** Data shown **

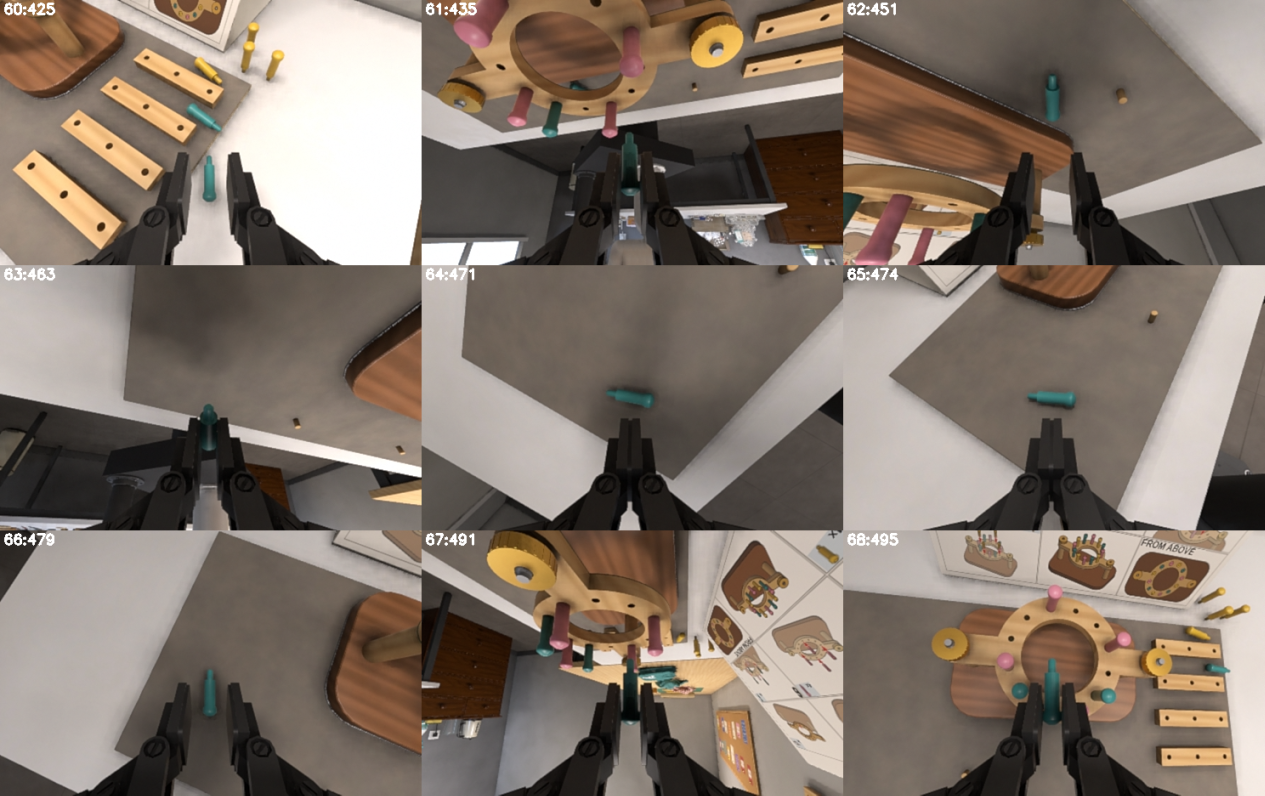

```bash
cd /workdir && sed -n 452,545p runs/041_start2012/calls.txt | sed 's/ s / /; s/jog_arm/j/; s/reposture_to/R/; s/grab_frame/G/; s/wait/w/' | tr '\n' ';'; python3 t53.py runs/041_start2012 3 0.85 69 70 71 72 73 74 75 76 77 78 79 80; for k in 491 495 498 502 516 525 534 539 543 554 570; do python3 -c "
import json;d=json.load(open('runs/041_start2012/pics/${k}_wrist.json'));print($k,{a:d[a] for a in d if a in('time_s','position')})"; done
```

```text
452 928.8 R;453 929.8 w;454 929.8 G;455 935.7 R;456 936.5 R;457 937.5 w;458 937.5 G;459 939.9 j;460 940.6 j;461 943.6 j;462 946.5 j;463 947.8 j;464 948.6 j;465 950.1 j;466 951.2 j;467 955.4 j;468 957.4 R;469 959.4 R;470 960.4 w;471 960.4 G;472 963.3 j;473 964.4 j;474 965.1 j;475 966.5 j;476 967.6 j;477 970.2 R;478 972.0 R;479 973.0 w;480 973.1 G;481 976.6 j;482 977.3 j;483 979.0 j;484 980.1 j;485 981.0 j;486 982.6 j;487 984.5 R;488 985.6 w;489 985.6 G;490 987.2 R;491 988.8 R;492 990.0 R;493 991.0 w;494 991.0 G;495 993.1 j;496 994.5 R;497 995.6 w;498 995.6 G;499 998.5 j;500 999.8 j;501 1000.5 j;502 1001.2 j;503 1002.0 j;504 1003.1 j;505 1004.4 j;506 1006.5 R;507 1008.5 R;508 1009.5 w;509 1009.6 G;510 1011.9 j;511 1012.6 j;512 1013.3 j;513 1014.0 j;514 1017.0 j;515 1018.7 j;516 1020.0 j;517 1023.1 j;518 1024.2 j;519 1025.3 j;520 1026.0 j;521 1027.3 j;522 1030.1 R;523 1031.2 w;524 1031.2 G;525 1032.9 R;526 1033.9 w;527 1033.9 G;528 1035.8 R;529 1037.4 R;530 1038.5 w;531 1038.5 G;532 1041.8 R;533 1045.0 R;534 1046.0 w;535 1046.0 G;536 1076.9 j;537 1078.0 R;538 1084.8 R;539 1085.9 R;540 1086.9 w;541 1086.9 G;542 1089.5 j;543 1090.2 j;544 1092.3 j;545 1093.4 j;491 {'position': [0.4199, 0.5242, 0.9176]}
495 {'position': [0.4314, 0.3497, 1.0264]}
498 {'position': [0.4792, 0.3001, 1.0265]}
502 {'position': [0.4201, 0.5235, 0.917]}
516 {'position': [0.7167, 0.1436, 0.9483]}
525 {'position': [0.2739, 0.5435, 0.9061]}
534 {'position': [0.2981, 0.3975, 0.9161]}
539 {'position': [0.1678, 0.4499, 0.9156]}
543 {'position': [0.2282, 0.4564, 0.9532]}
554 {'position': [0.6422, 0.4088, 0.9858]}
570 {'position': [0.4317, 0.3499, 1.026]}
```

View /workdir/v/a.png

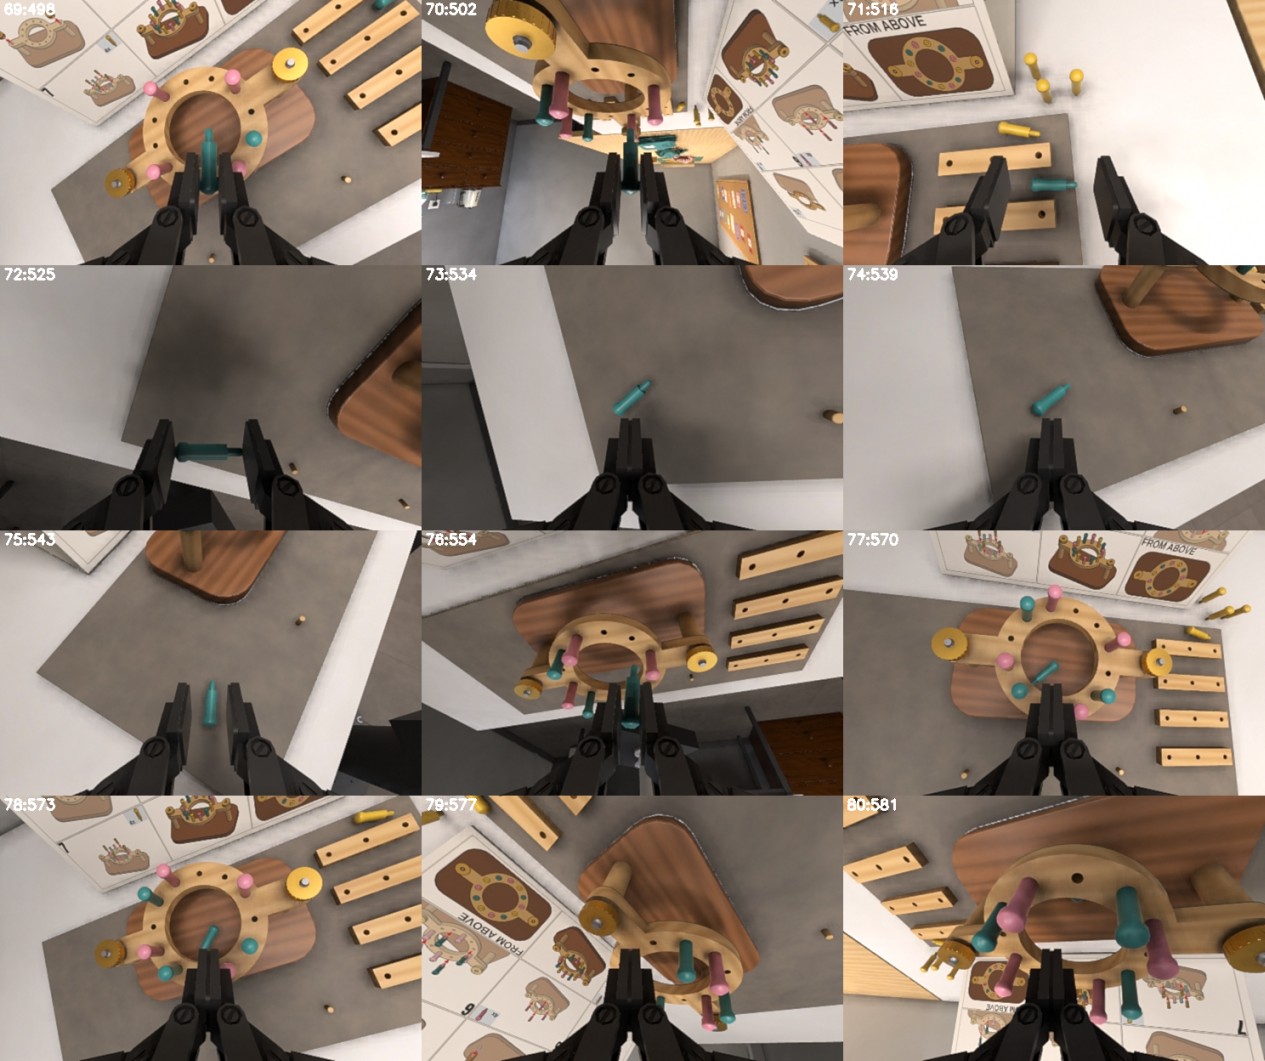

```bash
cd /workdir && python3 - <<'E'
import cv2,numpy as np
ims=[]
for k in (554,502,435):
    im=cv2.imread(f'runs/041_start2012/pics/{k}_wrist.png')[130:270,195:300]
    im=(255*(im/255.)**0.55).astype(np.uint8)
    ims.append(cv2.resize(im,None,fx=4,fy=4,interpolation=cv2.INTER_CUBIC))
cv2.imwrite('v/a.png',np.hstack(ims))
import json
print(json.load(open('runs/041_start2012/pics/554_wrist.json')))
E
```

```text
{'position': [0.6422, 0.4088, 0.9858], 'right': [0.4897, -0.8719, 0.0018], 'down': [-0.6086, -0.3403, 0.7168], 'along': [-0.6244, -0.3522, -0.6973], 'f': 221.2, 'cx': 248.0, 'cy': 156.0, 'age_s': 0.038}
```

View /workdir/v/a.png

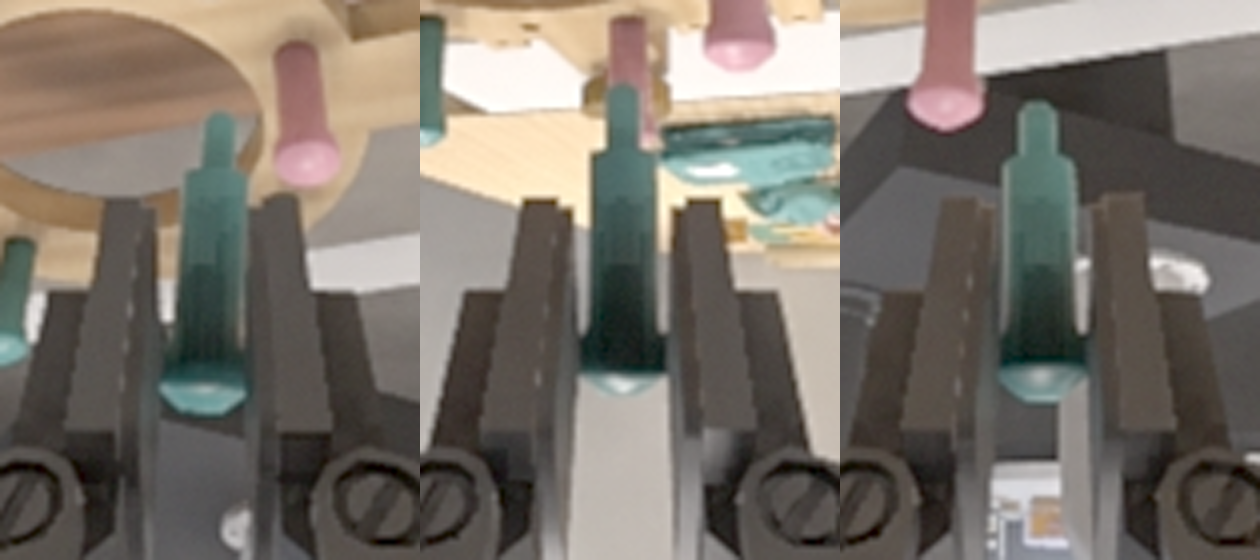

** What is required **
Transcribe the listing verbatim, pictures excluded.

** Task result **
```bash
cd /workdir && sed -n 452,545p runs/041_start2012/calls.txt | sed 's/ s / /; s/jog_arm/j/; s/reposture_to/R/; s/grab_frame/G/; s/wait/w/' | tr '\n' ';'; python3 t53.py runs/041_start2012 3 0.85 69 70 71 72 73 74 75 76 77 78 79 80; for k in 491 495 498 502 516 525 534 539 543 554 570; do python3 -c "
import json;d=json.load(open('runs/041_start2012/pics/${k}_wrist.json'));print($k,{a:d[a] for a in d if a in('time_s','position')})"; done
```

```text
452 928.8 R;453 929.8 w;454 929.8 G;455 935.7 R;456 936.5 R;457 937.5 w;458 937.5 G;459 939.9 j;460 940.6 j;461 943.6 j;462 946.5 j;463 947.8 j;464 948.6 j;465 950.1 j;466 951.2 j;467 955.4 j;468 957.4 R;469 959.4 R;470 960.4 w;471 960.4 G;472 963.3 j;473 964.4 j;474 965.1 j;475 966.5 j;476 967.6 j;477 970.2 R;478 972.0 R;479 973.0 w;480 973.1 G;481 976.6 j;482 977.3 j;483 979.0 j;484 980.1 j;485 981.0 j;486 982.6 j;487 984.5 R;488 985.6 w;489 985.6 G;490 987.2 R;491 988.8 R;492 990.0 R;493 991.0 w;494 991.0 G;495 993.1 j;496 994.5 R;497 995.6 w;498 995.6 G;499 998.5 j;500 999.8 j;501 1000.5 j;502 1001.2 j;503 1002.0 j;504 1003.1 j;505 1004.4 j;506 1006.5 R;507 1008.5 R;508 1009.5 w;509 1009.6 G;510 1011.9 j;511 1012.6 j;512 1013.3 j;513 1014.0 j;514 1017.0 j;515 1018.7 j;516 1020.0 j;517 1023.1 j;518 1024.2 j;519 1025.3 j;520 1026.0 j;521 1027.3 j;522 1030.1 R;523 1031.2 w;524 1031.2 G;525 1032.9 R;526 1033.9 w;527 1033.9 G;528 1035.8 R;529 1037.4 R;530 1038.5 w;531 1038.5 G;532 1041.8 R;533 1045.0 R;534 1046.0 w;535 1046.0 G;536 1076.9 j;537 1078.0 R;538 1084.8 R;539 1085.9 R;540 1086.9 w;541 1086.9 G;542 1089.5 j;543 1090.2 j;544 1092.3 j;545 1093.4 j;491 {'position': [0.4199, 0.5242, 0.9176]}
495 {'position': [0.4314, 0.3497, 1.0264]}
498 {'position': [0.4792, 0.3001, 1.0265]}
502 {'position': [0.4201, 0.5235, 0.917]}
516 {'position': [0.7167, 0.1436, 0.9483]}
525 {'position': [0.2739, 0.5435, 0.9061]}
534 {'position': [0.2981, 0.3975, 0.9161]}
539 {'position': [0.1678, 0.4499, 0.9156]}
543 {'position': [0.2282, 0.4564, 0.9532]}
554 {'position': [0.6422, 0.4088, 0.9858]}
570 {'position': [0.4317, 0.3499, 1.026]}
```

View /workdir/v/a.png


```bash
cd /workdir && python3 - <<'E'
import cv2,numpy as np
ims=[]
for k in (554,502,435):
    im=cv2.imread(f'runs/041_start2012/pics/{k}_wrist.png')[130:270,195:300]
    im=(255*(im/255.)**0.55).astype(np.uint8)
    ims.append(cv2.resize(im,None,fx=4,fy=4,interpolation=cv2.INTER_CUBIC))
cv2.imwrite('v/a.png',np.hstack(ims))
import json
print(json.load(open('runs/041_start2012/pics/554_wrist.json')))
E
```

```text
{'position': [0.6422, 0.4088, 0.9858], 'right': [0.4897, -0.8719, 0.0018], 'down': [-0.6086, -0.3403, 0.7168], 'along': [-0.6244, -0.3522, -0.6973], 'f': 221.2, 'cx': 248.0, 'cy': 156.0, 'age_s': 0.038}
```

View /workdir/v/a.png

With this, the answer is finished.